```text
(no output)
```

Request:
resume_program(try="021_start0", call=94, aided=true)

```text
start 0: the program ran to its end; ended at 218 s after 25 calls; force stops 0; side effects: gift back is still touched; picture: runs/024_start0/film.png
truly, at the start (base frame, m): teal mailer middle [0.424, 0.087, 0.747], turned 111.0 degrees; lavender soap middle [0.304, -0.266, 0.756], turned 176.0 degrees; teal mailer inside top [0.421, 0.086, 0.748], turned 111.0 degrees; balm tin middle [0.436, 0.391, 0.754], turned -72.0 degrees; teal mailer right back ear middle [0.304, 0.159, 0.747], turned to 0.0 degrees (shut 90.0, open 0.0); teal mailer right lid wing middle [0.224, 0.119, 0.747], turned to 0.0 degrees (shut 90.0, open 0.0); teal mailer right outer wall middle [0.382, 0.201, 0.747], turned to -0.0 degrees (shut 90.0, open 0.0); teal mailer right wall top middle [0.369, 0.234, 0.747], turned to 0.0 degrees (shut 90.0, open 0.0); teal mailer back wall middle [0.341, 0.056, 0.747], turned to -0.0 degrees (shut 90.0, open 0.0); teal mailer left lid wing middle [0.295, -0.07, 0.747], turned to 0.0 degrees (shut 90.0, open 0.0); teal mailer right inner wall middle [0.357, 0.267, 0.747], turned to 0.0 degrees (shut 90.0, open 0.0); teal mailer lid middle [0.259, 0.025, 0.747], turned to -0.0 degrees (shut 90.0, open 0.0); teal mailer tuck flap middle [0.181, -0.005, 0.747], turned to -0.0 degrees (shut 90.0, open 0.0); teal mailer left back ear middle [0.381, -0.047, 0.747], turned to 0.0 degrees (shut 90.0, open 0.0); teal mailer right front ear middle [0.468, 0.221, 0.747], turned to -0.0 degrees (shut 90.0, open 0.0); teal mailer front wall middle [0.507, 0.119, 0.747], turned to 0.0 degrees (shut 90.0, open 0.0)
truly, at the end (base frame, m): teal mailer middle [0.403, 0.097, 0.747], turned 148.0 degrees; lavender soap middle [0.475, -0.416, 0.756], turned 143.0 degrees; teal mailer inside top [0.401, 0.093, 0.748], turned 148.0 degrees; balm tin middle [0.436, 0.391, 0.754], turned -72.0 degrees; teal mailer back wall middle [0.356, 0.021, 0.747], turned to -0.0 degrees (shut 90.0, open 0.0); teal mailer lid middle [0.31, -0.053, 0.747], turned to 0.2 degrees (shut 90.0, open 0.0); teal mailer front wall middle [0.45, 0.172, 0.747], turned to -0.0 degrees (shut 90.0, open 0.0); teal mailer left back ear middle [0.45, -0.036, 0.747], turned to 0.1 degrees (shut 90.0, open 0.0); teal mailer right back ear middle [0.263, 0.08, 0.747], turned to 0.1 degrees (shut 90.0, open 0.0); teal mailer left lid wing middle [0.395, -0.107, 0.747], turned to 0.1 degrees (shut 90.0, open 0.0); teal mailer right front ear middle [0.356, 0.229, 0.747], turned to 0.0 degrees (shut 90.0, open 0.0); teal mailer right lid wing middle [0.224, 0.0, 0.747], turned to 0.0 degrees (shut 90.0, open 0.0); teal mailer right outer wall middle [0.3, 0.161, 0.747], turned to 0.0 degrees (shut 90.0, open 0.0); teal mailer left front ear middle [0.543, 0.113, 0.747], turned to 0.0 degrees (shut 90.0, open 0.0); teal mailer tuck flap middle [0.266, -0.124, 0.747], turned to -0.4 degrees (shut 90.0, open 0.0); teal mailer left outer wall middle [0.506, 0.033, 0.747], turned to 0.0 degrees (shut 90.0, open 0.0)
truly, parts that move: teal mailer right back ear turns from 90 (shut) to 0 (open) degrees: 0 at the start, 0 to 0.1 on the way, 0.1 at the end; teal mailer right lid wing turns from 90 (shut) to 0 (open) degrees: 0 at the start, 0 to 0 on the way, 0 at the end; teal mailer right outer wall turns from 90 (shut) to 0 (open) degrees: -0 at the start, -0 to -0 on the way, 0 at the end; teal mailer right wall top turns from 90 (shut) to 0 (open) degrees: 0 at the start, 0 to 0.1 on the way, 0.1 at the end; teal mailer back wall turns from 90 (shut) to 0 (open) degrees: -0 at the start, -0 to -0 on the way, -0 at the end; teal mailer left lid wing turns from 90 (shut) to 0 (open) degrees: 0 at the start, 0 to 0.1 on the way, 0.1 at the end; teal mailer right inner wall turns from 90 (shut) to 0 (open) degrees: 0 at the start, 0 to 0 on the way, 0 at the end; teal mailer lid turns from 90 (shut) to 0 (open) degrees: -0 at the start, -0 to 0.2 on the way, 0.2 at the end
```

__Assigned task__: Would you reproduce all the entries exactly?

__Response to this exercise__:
```text
(no output)
```

Request:
resume_program(try="021_start0", call=94, aided=true)

```text
start 0: the program ran to its end; ended at 218 s after 25 calls; force stops 0; side effects: gift back is still touched; picture: runs/024_start0/film.png
truly, at the start (base frame, m): teal mailer middle [0.424, 0.087, 0.747], turned 111.0 degrees; lavender soap middle [0.304, -0.266, 0.756], turned 176.0 degrees; teal mailer inside top [0.421, 0.086, 0.748], turned 111.0 degrees; balm tin middle [0.436, 0.391, 0.754], turned -72.0 degrees; teal mailer right back ear middle [0.304, 0.159, 0.747], turned to 0.0 degrees (shut 90.0, open 0.0); teal mailer right lid wing middle [0.224, 0.119, 0.747], turned to 0.0 degrees (shut 90.0, open 0.0); teal mailer right outer wall middle [0.382, 0.201, 0.747], turned to -0.0 degrees (shut 90.0, open 0.0); teal mailer right wall top middle [0.369, 0.234, 0.747], turned to 0.0 degrees (shut 90.0, open 0.0); teal mailer back wall middle [0.341, 0.056, 0.747], turned to -0.0 degrees (shut 90.0, open 0.0); teal mailer left lid wing middle [0.295, -0.07, 0.747], turned to 0.0 degrees (shut 90.0, open 0.0); teal mailer right inner wall middle [0.357, 0.267, 0.747], turned to 0.0 degrees (shut 90.0, open 0.0); teal mailer lid middle [0.259, 0.025, 0.747], turned to -0.0 degrees (shut 90.0, open 0.0); teal mailer tuck flap middle [0.181, -0.005, 0.747], turned to -0.0 degrees (shut 90.0, open 0.0); teal mailer left back ear middle [0.381, -0.047, 0.747], turned to 0.0 degrees (shut 90.0, open 0.0); teal mailer right front ear middle [0.468, 0.221, 0.747], turned to -0.0 degrees (shut 90.0, open 0.0); teal mailer front wall middle [0.507, 0.119, 0.747], turned to 0.0 degrees (shut 90.0, open 0.0)
truly, at the end (base frame, m): teal mailer middle [0.403, 0.097, 0.747], turned 148.0 degrees; lavender soap middle [0.475, -0.416, 0.756], turned 143.0 degrees; teal mailer inside top [0.401, 0.093, 0.748], turned 148.0 degrees; balm tin middle [0.436, 0.391, 0.754], turned -72.0 degrees; teal mailer back wall middle [0.356, 0.021, 0.747], turned to -0.0 degrees (shut 90.0, open 0.0); teal mailer lid middle [0.31, -0.053, 0.747], turned to 0.2 degrees (shut 90.0, open 0.0); teal mailer front wall middle [0.45, 0.172, 0.747], turned to -0.0 degrees (shut 90.0, open 0.0); teal mailer left back ear middle [0.45, -0.036, 0.747], turned to 0.1 degrees (shut 90.0, open 0.0); teal mailer right back ear middle [0.263, 0.08, 0.747], turned to 0.1 degrees (shut 90.0, open 0.0); teal mailer left lid wing middle [0.395, -0.107, 0.747], turned to 0.1 degrees (shut 90.0, open 0.0); teal mailer right front ear middle [0.356, 0.229, 0.747], turned to 0.0 degrees (shut 90.0, open 0.0); teal mailer right lid wing middle [0.224, 0.0, 0.747], turned to 0.0 degrees (shut 90.0, open 0.0); teal mailer right outer wall middle [0.3, 0.161, 0.747], turned to 0.0 degrees (shut 90.0, open 0.0); teal mailer left front ear middle [0.543, 0.113, 0.747], turned to 0.0 degrees (shut 90.0, open 0.0); teal mailer tuck flap middle [0.266, -0.124, 0.747], turned to -0.4 degrees (shut 90.0, open 0.0); teal mailer left outer wall middle [0.506, 0.033, 0.747], turned to 0.0 degrees (shut 90.0, open 0.0)
truly, parts that move: teal mailer right back ear turns from 90 (shut) to 0 (open) degrees: 0 at the start, 0 to 0.1 on the way, 0.1 at the end; teal mailer right lid wing turns from 90 (shut) to 0 (open) degrees: 0 at the start, 0 to 0 on the way, 0 at the end; teal mailer right outer wall turns from 90 (shut) to 0 (open) degrees: -0 at the start, -0 to -0 on the way, 0 at the end; teal mailer right wall top turns from 90 (shut) to 0 (open) degrees: 0 at the start, 0 to 0.1 on the way, 0.1 at the end; teal mailer back wall turns from 90 (shut) to 0 (open) degrees: -0 at the start, -0 to -0 on the way, -0 at the end; teal mailer left lid wing turns from 90 (shut) to 0 (open) degrees: 0 at the start, 0 to 0.1 on the way, 0.1 at the end; teal mailer right inner wall turns from 90 (shut) to 0 (open) degrees: 0 at the start, 0 to 0 on the way, 0 at the end; teal mailer lid turns from 90 (shut) to 0 (open) degrees: -0 at the start, -0 to 0.2 on the way, 0.2 at the end
```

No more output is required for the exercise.